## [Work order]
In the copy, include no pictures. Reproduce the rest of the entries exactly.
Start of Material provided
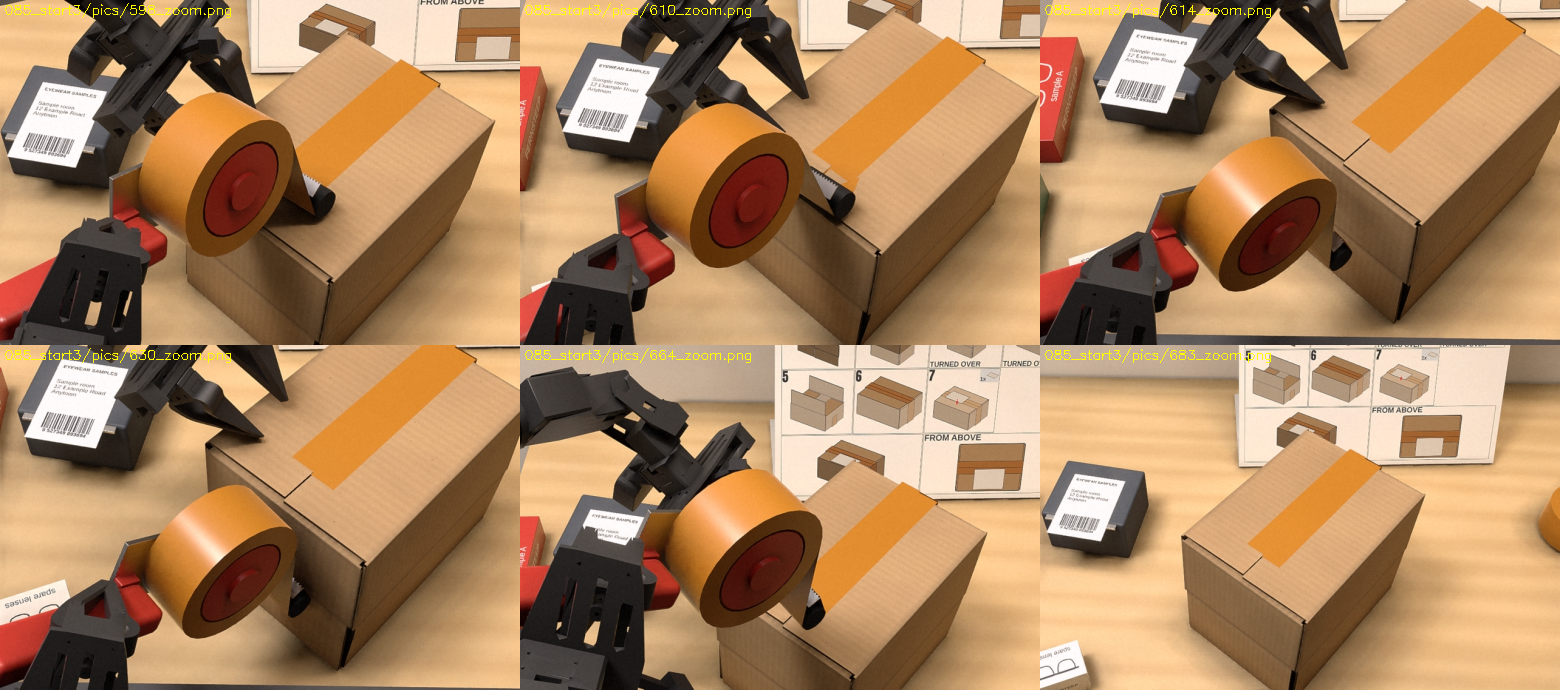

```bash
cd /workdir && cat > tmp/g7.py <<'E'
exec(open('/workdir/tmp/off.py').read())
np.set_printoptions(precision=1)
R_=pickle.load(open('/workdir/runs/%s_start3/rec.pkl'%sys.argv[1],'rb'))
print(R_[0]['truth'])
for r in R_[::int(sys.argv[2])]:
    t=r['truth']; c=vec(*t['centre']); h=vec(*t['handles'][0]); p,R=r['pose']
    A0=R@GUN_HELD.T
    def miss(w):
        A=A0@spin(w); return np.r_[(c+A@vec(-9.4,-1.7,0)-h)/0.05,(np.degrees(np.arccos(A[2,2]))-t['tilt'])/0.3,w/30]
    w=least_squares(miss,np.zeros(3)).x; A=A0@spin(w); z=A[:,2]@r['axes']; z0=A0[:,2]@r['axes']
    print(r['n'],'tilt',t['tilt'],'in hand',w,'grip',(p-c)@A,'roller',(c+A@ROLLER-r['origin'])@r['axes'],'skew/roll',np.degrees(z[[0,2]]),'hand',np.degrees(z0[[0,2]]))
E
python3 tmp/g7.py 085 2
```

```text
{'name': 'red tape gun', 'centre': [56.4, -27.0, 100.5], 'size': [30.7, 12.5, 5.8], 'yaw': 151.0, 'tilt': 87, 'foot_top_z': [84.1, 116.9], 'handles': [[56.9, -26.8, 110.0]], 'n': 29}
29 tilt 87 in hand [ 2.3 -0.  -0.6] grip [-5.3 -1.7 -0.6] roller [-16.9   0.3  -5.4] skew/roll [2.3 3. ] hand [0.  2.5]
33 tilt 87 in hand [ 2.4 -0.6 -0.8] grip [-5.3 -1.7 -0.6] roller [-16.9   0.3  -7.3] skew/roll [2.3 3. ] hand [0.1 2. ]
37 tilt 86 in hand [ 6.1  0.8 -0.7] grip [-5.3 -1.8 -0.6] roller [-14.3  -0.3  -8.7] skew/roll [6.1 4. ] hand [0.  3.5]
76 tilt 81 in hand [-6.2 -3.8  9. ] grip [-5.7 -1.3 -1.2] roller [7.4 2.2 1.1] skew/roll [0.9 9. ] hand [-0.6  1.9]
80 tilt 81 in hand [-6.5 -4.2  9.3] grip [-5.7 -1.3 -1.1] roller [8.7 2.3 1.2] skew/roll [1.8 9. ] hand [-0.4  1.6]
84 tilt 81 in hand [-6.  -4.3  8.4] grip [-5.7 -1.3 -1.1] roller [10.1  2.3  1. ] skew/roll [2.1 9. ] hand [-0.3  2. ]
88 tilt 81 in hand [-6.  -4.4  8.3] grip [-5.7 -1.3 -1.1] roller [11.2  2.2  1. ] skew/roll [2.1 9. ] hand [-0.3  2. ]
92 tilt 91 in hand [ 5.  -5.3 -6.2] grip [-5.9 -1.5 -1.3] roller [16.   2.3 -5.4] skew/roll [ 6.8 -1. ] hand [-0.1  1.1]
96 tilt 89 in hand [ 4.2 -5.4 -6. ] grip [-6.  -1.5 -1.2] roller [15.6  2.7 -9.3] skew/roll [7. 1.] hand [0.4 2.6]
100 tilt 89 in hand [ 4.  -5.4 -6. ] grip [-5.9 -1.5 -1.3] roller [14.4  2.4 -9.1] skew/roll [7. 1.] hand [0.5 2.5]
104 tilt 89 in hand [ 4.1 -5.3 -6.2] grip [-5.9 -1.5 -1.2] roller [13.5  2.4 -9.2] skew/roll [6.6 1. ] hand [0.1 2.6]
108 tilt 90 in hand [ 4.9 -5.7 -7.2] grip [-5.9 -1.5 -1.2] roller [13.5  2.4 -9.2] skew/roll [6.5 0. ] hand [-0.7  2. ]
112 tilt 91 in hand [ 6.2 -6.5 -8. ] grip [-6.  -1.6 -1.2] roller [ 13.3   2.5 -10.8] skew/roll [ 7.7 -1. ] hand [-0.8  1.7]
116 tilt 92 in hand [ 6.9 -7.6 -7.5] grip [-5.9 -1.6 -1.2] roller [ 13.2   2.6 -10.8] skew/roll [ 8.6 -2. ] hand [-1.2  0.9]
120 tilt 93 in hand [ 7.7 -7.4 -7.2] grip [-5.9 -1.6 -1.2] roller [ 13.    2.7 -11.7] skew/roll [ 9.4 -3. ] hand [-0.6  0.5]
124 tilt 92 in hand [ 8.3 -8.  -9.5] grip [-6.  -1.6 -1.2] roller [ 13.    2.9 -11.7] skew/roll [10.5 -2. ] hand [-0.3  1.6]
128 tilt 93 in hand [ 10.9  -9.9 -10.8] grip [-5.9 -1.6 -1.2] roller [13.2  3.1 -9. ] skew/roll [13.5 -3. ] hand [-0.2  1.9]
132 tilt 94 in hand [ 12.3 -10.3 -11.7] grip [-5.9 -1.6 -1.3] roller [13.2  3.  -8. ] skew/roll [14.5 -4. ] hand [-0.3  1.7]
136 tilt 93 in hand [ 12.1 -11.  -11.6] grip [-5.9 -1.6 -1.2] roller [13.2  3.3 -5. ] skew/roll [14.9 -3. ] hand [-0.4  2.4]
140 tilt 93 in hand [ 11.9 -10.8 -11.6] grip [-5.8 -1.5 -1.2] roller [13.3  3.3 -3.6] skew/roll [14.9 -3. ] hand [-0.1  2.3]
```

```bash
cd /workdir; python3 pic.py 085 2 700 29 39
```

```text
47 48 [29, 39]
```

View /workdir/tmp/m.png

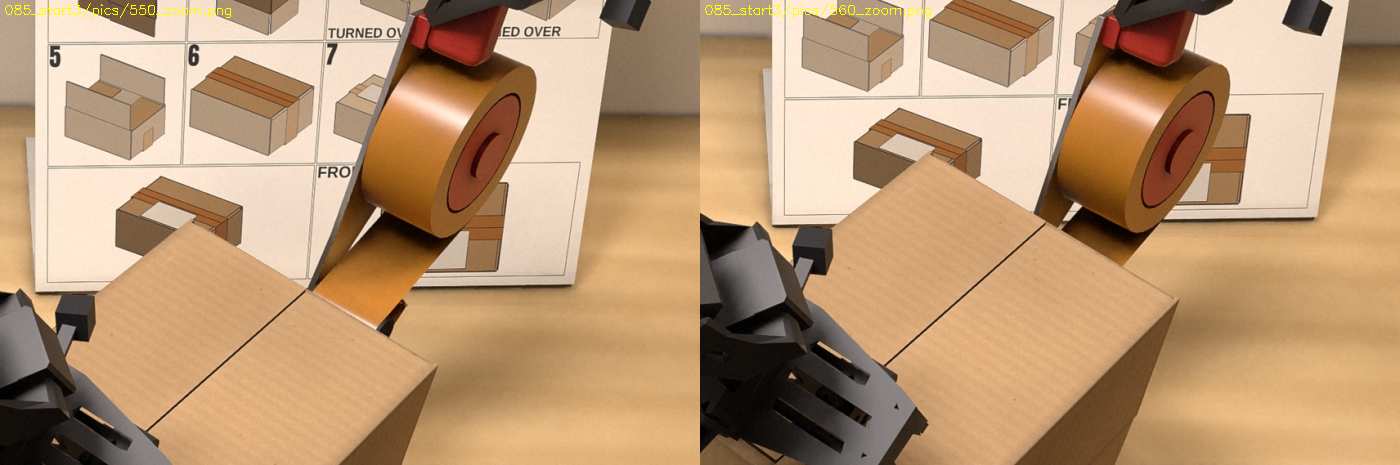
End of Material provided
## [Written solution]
```bash
cd /workdir && cat > tmp/g7.py <<'E'
exec(open('/workdir/tmp/off.py').read())
np.set_printoptions(precision=1)
R_=pickle.load(open('/workdir/runs/%s_start3/rec.pkl'%sys.argv[1],'rb'))
print(R_[0]['truth'])
for r in R_[::int(sys.argv[2])]:
    t=r['truth']; c=vec(*t['centre']); h=vec(*t['handles'][0]); p,R=r['pose']
    A0=R@GUN_HELD.T
    def miss(w):
        A=A0@spin(w); return np.r_[(c+A@vec(-9.4,-1.7,0)-h)/0.05,(np.degrees(np.arccos(A[2,2]))-t['tilt'])/0.3,w/30]
    w=least_squares(miss,np.zeros(3)).x; A=A0@spin(w); z=A[:,2]@r['axes']; z0=A0[:,2]@r['axes']
    print(r['n'],'tilt',t['tilt'],'in hand',w,'grip',(p-c)@A,'roller',(c+A@ROLLER-r['origin'])@r['axes'],'skew/roll',np.degrees(z[[0,2]]),'hand',np.degrees(z0[[0,2]]))
E
python3 tmp/g7.py 085 2
```

```text
{'name': 'red tape gun', 'centre': [56.4, -27.0, 100.5], 'size': [30.7, 12.5, 5.8], 'yaw': 151.0, 'tilt': 87, 'foot_top_z': [84.1, 116.9], 'handles': [[56.9, -26.8, 110.0]], 'n': 29}
29 tilt 87 in hand [ 2.3 -0.  -0.6] grip [-5.3 -1.7 -0.6] roller [-16.9   0.3  -5.4] skew/roll [2.3 3. ] hand [0.  2.5]
33 tilt 87 in hand [ 2.4 -0.6 -0.8] grip [-5.3 -1.7 -0.6] roller [-16.9   0.3  -7.3] skew/roll [2.3 3. ] hand [0.1 2. ]
37 tilt 86 in hand [ 6.1  0.8 -0.7] grip [-5.3 -1.8 -0.6] roller [-14.3  -0.3  -8.7] skew/roll [6.1 4. ] hand [0.  3.5]
76 tilt 81 in hand [-6.2 -3.8  9. ] grip [-5.7 -1.3 -1.2] roller [7.4 2.2 1.1] skew/roll [0.9 9. ] hand [-0.6  1.9]
80 tilt 81 in hand [-6.5 -4.2  9.3] grip [-5.7 -1.3 -1.1] roller [8.7 2.3 1.2] skew/roll [1.8 9. ] hand [-0.4  1.6]
84 tilt 81 in hand [-6.  -4.3  8.4] grip [-5.7 -1.3 -1.1] roller [10.1  2.3  1. ] skew/roll [2.1 9. ] hand [-0.3  2. ]
88 tilt 81 in hand [-6.  -4.4  8.3] grip [-5.7 -1.3 -1.1] roller [11.2  2.2  1. ] skew/roll [2.1 9. ] hand [-0.3  2. ]
92 tilt 91 in hand [ 5.  -5.3 -6.2] grip [-5.9 -1.5 -1.3] roller [16.   2.3 -5.4] skew/roll [ 6.8 -1. ] hand [-0.1  1.1]
96 tilt 89 in hand [ 4.2 -5.4 -6. ] grip [-6.  -1.5 -1.2] roller [15.6  2.7 -9.3] skew/roll [7. 1.] hand [0.4 2.6]
100 tilt 89 in hand [ 4.  -5.4 -6. ] grip [-5.9 -1.5 -1.3] roller [14.4  2.4 -9.1] skew/roll [7. 1.] hand [0.5 2.5]
104 tilt 89 in hand [ 4.1 -5.3 -6.2] grip [-5.9 -1.5 -1.2] roller [13.5  2.4 -9.2] skew/roll [6.6 1. ] hand [0.1 2.6]
108 tilt 90 in hand [ 4.9 -5.7 -7.2] grip [-5.9 -1.5 -1.2] roller [13.5  2.4 -9.2] skew/roll [6.5 0. ] hand [-0.7  2. ]
112 tilt 91 in hand [ 6.2 -6.5 -8. ] grip [-6.  -1.6 -1.2] roller [ 13.3   2.5 -10.8] skew/roll [ 7.7 -1. ] hand [-0.8  1.7]
116 tilt 92 in hand [ 6.9 -7.6 -7.5] grip [-5.9 -1.6 -1.2] roller [ 13.2   2.6 -10.8] skew/roll [ 8.6 -2. ] hand [-1.2  0.9]
120 tilt 93 in hand [ 7.7 -7.4 -7.2] grip [-5.9 -1.6 -1.2] roller [ 13.    2.7 -11.7] skew/roll [ 9.4 -3. ] hand [-0.6  0.5]
124 tilt 92 in hand [ 8.3 -8.  -9.5] grip [-6.  -1.6 -1.2] roller [ 13.    2.9 -11.7] skew/roll [10.5 -2. ] hand [-0.3  1.6]
128 tilt 93 in hand [ 10.9  -9.9 -10.8] grip [-5.9 -1.6 -1.2] roller [13.2  3.1 -9. ] skew/roll [13.5 -3. ] hand [-0.2  1.9]
132 tilt 94 in hand [ 12.3 -10.3 -11.7] grip [-5.9 -1.6 -1.3] roller [13.2  3.  -8. ] skew/roll [14.5 -4. ] hand [-0.3  1.7]
136 tilt 93 in hand [ 12.1 -11.  -11.6] grip [-5.9 -1.6 -1.2] roller [13.2  3.3 -5. ] skew/roll [14.9 -3. ] hand [-0.4  2.4]
140 tilt 93 in hand [ 11.9 -10.8 -11.6] grip [-5.8 -1.5 -1.2] roller [13.3  3.3 -3.6] skew/roll [14.9 -3. ] hand [-0.1  2.3]
```

```bash
cd /workdir; python3 pic.py 085 2 700 29 39
```

```text
47 48 [29, 39]
```

View /workdir/tmp/m.png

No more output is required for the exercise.